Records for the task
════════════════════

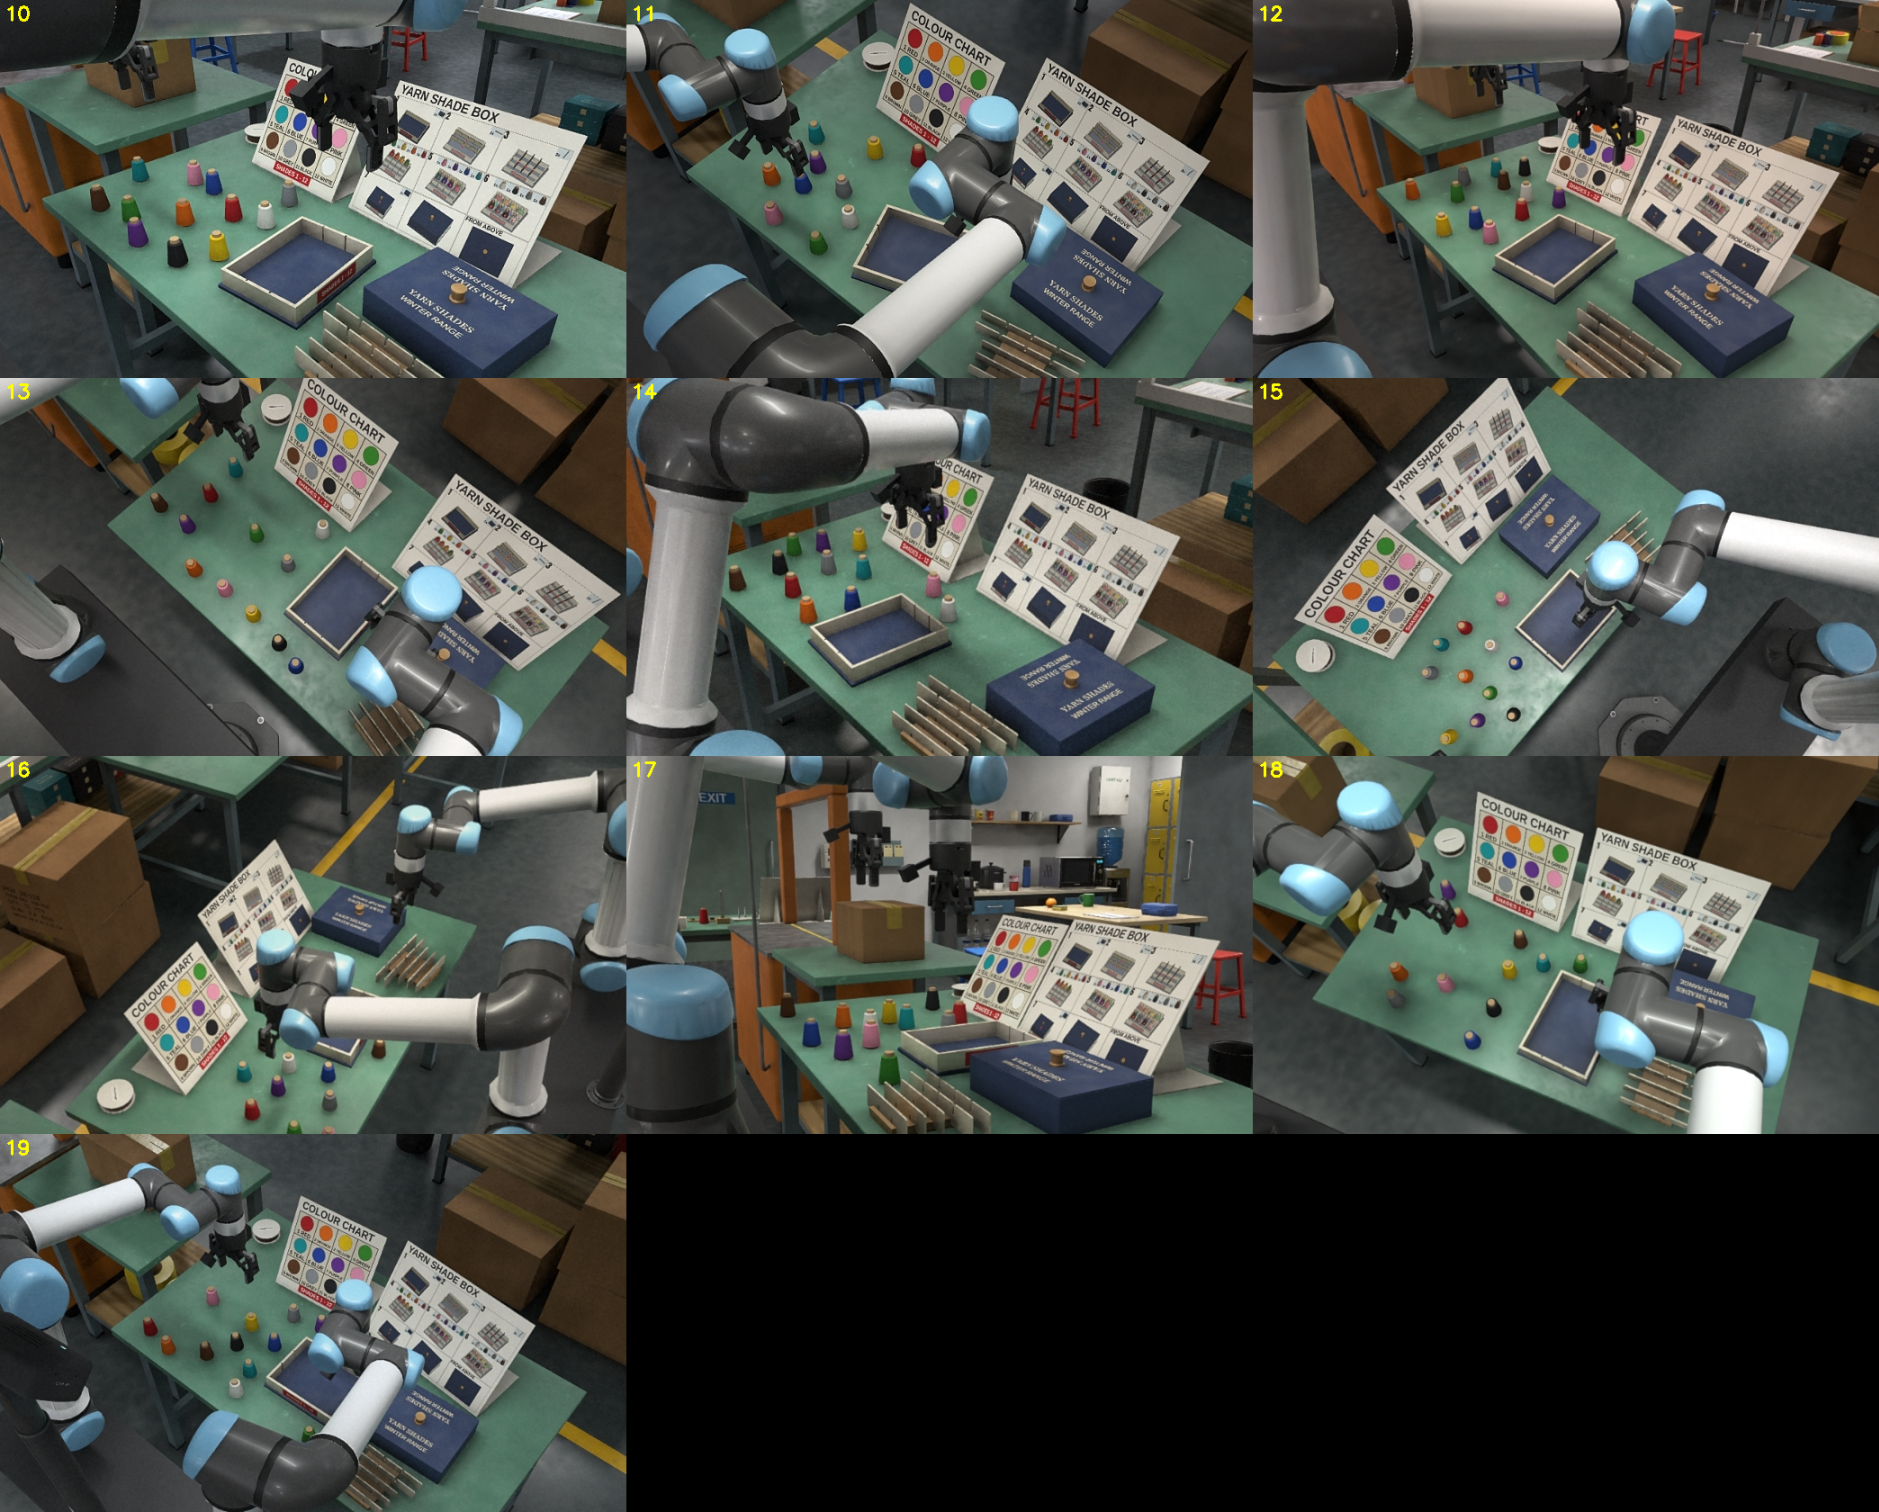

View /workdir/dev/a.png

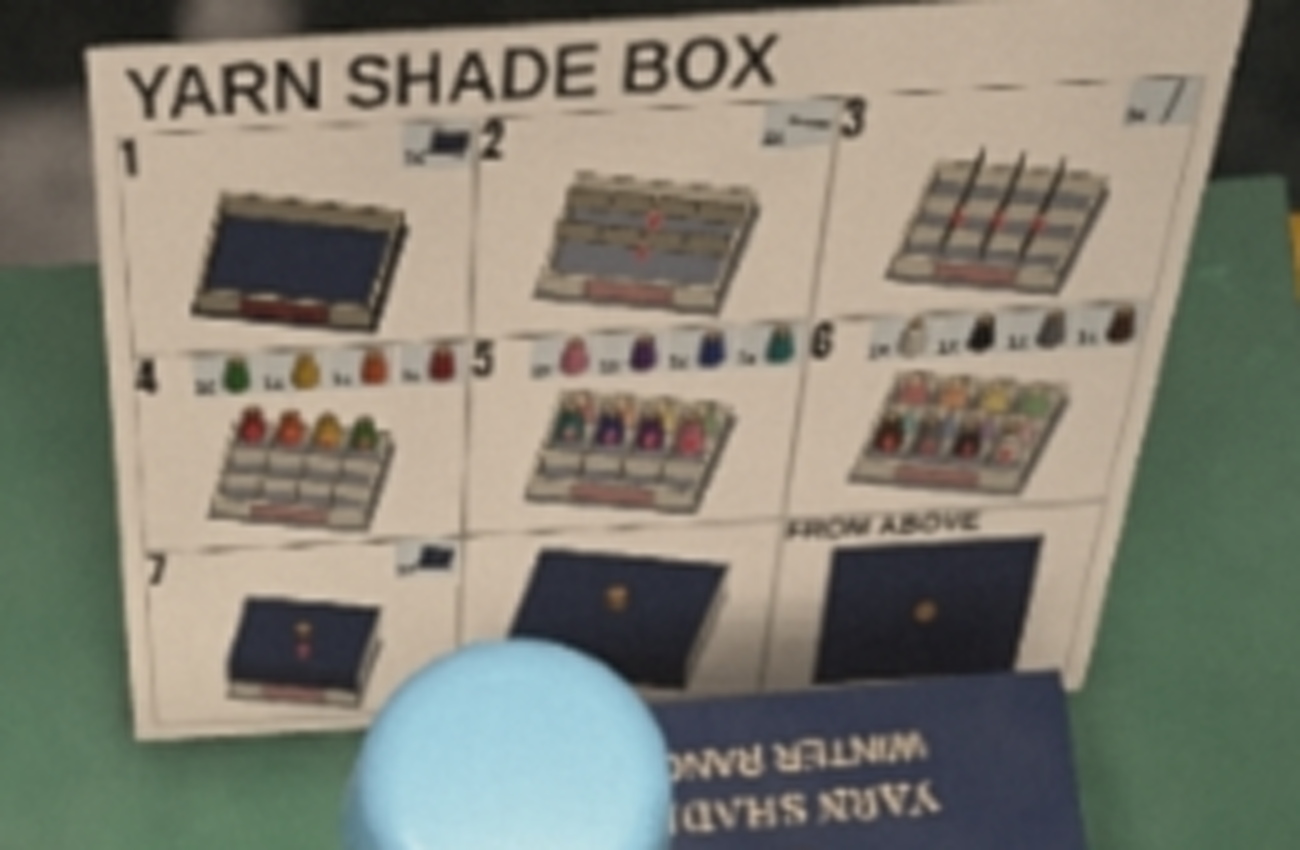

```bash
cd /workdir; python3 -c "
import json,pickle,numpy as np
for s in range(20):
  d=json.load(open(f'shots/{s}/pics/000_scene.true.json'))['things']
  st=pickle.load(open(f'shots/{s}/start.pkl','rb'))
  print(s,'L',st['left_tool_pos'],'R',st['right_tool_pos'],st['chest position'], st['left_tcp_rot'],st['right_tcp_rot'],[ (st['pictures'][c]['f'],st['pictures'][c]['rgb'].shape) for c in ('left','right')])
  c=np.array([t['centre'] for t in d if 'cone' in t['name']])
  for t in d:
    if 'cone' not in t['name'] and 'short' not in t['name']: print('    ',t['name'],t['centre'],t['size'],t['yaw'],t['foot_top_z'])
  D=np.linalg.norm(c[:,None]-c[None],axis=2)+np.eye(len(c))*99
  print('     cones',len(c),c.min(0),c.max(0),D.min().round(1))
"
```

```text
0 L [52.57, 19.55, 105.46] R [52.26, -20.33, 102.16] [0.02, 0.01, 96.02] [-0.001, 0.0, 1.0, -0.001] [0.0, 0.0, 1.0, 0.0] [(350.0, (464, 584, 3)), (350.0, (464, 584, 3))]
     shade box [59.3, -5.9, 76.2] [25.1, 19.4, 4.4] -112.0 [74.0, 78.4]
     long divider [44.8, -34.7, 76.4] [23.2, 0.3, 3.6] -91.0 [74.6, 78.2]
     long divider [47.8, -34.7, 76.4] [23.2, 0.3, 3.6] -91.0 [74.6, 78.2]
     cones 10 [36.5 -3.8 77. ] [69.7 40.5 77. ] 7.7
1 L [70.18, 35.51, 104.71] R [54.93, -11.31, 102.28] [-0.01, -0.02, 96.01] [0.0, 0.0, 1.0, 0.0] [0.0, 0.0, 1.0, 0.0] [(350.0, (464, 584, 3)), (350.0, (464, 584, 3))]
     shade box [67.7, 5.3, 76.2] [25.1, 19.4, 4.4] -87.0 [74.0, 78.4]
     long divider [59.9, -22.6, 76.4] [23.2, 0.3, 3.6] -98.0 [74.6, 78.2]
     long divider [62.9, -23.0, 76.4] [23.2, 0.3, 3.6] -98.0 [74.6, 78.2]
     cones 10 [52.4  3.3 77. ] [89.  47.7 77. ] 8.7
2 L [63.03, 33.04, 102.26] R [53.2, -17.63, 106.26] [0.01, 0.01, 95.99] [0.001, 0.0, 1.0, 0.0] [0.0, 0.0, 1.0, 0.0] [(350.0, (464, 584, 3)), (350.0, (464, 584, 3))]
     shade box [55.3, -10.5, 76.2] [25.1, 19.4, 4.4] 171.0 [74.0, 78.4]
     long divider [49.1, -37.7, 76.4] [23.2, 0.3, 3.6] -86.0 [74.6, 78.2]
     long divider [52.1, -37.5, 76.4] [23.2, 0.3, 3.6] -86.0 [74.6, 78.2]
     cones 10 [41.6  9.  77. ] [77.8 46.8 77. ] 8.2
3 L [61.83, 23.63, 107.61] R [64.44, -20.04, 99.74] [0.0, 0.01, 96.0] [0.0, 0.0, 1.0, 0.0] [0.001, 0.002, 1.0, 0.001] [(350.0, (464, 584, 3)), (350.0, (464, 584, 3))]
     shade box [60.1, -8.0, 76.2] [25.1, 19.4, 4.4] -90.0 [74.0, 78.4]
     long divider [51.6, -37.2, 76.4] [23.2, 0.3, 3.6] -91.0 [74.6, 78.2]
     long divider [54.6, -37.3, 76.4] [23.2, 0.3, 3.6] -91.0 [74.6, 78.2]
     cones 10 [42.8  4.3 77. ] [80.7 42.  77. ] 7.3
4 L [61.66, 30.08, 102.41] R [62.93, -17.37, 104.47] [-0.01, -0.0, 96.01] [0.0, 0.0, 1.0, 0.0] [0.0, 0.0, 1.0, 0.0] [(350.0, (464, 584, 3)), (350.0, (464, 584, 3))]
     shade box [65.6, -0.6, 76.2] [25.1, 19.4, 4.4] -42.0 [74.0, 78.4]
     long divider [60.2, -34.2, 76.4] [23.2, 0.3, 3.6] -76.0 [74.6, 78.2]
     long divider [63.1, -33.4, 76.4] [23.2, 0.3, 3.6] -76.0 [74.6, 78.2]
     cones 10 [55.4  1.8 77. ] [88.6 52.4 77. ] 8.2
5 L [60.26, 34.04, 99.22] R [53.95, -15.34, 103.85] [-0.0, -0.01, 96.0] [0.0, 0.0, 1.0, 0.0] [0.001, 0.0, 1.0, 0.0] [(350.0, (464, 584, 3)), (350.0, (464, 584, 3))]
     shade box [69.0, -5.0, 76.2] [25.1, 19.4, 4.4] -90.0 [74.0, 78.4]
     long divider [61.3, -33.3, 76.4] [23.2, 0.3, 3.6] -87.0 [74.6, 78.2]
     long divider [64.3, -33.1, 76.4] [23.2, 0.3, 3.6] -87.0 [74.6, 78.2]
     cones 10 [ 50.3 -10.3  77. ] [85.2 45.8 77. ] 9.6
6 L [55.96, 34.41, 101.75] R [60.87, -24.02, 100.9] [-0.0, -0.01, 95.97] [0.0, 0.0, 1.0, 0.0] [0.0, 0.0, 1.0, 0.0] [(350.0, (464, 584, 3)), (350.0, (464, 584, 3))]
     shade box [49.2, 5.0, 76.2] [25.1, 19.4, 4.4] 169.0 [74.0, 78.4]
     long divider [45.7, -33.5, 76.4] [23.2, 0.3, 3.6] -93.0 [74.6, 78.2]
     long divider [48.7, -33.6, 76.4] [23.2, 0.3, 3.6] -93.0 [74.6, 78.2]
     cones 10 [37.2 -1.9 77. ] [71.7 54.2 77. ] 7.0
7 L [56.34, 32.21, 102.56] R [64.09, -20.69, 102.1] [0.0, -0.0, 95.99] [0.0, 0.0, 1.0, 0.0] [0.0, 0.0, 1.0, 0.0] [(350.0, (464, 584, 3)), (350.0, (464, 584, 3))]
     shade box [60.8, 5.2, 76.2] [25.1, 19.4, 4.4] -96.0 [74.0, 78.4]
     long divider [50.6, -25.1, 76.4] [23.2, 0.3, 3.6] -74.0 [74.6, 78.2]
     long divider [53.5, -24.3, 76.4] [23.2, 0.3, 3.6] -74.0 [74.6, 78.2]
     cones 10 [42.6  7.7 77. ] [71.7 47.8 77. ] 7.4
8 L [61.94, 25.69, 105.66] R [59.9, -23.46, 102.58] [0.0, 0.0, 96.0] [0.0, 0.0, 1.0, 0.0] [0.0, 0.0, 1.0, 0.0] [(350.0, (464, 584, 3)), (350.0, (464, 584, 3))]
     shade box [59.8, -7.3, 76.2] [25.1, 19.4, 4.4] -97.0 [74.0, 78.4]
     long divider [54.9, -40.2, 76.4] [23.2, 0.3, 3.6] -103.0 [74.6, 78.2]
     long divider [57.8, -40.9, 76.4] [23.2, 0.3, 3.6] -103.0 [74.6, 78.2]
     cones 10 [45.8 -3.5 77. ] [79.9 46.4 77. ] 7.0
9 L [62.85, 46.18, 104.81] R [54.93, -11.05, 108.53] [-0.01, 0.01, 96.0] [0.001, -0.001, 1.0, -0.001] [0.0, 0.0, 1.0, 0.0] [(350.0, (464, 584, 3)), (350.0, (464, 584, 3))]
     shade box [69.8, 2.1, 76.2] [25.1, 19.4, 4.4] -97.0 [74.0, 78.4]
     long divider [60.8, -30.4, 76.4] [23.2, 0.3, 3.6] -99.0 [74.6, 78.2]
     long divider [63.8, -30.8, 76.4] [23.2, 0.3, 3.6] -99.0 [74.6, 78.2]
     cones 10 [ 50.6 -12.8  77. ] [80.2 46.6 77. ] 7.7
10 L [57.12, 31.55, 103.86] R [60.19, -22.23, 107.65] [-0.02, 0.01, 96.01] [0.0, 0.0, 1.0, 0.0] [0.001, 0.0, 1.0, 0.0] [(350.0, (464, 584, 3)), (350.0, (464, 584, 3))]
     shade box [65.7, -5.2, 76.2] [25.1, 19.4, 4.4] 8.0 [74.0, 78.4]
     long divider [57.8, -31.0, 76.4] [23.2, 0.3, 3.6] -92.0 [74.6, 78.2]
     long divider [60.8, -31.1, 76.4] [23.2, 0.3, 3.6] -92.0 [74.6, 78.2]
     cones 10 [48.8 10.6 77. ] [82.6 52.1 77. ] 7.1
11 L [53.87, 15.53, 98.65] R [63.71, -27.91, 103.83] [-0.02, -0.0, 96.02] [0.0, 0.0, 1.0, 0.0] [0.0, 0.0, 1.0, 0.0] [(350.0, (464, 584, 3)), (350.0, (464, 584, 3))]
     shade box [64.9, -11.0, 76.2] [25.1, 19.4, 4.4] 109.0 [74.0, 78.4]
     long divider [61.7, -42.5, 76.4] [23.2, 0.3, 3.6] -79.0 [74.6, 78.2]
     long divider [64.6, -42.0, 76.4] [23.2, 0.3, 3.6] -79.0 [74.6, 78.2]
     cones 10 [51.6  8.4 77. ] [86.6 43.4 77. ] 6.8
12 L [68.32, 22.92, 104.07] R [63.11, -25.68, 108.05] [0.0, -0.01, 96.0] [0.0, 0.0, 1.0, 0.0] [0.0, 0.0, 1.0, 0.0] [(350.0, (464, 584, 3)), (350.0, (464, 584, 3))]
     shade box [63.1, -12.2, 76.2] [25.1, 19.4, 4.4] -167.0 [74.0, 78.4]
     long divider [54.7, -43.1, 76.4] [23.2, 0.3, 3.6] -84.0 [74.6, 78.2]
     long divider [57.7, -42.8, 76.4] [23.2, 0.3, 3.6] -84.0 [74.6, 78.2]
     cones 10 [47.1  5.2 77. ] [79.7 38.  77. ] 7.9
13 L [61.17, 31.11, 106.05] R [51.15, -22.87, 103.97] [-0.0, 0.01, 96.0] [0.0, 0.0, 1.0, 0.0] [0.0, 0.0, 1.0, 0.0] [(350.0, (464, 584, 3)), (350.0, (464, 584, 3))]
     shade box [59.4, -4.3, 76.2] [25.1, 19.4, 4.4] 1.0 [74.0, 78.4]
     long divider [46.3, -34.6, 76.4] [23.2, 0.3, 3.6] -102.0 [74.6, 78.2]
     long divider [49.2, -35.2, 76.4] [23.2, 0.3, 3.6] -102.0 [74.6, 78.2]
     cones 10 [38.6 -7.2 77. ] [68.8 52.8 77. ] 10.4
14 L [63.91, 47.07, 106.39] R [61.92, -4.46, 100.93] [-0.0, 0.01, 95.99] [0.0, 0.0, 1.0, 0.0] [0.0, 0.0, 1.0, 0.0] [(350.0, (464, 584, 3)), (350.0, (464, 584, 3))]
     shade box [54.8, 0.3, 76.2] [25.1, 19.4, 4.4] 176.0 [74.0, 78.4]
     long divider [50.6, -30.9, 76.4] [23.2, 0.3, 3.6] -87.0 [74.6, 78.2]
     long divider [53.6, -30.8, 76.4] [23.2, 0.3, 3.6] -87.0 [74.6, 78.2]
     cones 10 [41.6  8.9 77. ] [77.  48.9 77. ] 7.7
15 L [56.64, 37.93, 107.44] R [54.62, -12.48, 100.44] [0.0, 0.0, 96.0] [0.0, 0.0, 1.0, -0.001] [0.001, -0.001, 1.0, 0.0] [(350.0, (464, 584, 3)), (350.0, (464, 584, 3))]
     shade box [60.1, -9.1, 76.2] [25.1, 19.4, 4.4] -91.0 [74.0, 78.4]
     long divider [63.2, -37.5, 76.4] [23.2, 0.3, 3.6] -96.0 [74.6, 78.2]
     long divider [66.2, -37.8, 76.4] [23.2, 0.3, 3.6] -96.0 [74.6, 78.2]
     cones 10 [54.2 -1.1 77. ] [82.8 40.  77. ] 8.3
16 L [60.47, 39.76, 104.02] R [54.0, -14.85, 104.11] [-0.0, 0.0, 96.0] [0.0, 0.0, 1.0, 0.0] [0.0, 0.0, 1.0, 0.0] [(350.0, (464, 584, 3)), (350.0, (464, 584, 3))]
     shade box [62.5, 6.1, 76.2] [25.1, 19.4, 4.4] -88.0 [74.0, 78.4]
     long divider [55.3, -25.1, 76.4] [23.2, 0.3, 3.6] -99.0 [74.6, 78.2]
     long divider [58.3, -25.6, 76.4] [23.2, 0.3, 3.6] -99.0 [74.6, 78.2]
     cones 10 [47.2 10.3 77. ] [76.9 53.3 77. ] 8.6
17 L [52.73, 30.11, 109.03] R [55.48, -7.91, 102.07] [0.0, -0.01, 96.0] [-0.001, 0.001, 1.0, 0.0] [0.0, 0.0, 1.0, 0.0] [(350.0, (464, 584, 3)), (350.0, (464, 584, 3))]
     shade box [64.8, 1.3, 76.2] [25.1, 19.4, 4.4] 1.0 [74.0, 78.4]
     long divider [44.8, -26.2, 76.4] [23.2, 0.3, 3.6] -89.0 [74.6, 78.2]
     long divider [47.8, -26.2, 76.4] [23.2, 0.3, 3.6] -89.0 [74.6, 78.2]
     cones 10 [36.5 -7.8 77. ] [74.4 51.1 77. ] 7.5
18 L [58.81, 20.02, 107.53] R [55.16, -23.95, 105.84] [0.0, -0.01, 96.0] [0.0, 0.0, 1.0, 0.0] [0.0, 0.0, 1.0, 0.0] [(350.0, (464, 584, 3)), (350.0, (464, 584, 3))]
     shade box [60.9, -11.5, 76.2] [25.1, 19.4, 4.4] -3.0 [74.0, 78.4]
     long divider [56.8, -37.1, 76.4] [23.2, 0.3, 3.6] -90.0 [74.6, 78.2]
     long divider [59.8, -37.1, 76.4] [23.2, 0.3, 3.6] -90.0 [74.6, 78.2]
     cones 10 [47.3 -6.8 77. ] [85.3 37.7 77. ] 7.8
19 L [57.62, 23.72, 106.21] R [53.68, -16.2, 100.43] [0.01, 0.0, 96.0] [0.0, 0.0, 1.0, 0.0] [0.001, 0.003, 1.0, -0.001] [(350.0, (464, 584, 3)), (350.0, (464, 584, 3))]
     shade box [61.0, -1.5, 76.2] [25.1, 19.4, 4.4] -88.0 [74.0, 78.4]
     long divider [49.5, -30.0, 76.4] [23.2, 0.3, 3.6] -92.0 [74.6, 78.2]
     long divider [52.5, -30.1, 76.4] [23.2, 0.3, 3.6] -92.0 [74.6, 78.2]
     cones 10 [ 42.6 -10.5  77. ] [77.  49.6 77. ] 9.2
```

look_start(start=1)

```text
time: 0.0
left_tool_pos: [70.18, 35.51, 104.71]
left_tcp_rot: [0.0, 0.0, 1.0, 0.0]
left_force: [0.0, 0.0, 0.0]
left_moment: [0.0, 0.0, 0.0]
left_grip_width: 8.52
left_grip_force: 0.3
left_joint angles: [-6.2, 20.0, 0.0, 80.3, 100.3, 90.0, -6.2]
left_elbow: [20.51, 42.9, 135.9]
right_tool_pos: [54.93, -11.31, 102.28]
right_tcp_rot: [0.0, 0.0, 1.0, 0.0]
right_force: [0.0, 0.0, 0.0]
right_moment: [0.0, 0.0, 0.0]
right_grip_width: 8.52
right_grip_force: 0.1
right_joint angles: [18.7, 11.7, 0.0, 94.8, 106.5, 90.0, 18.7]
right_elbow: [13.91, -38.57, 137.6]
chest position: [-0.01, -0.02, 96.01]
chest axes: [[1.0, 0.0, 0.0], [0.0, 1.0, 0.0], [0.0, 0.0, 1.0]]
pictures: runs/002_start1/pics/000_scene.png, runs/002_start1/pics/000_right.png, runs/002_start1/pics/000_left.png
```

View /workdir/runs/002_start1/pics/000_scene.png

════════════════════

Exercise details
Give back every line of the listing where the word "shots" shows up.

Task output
  d=json.load(open(f'shots/{s}/pics/000_scene.true.json'))['things']
  st=pickle.load(open(f'shots/{s}/start.pkl','rb'))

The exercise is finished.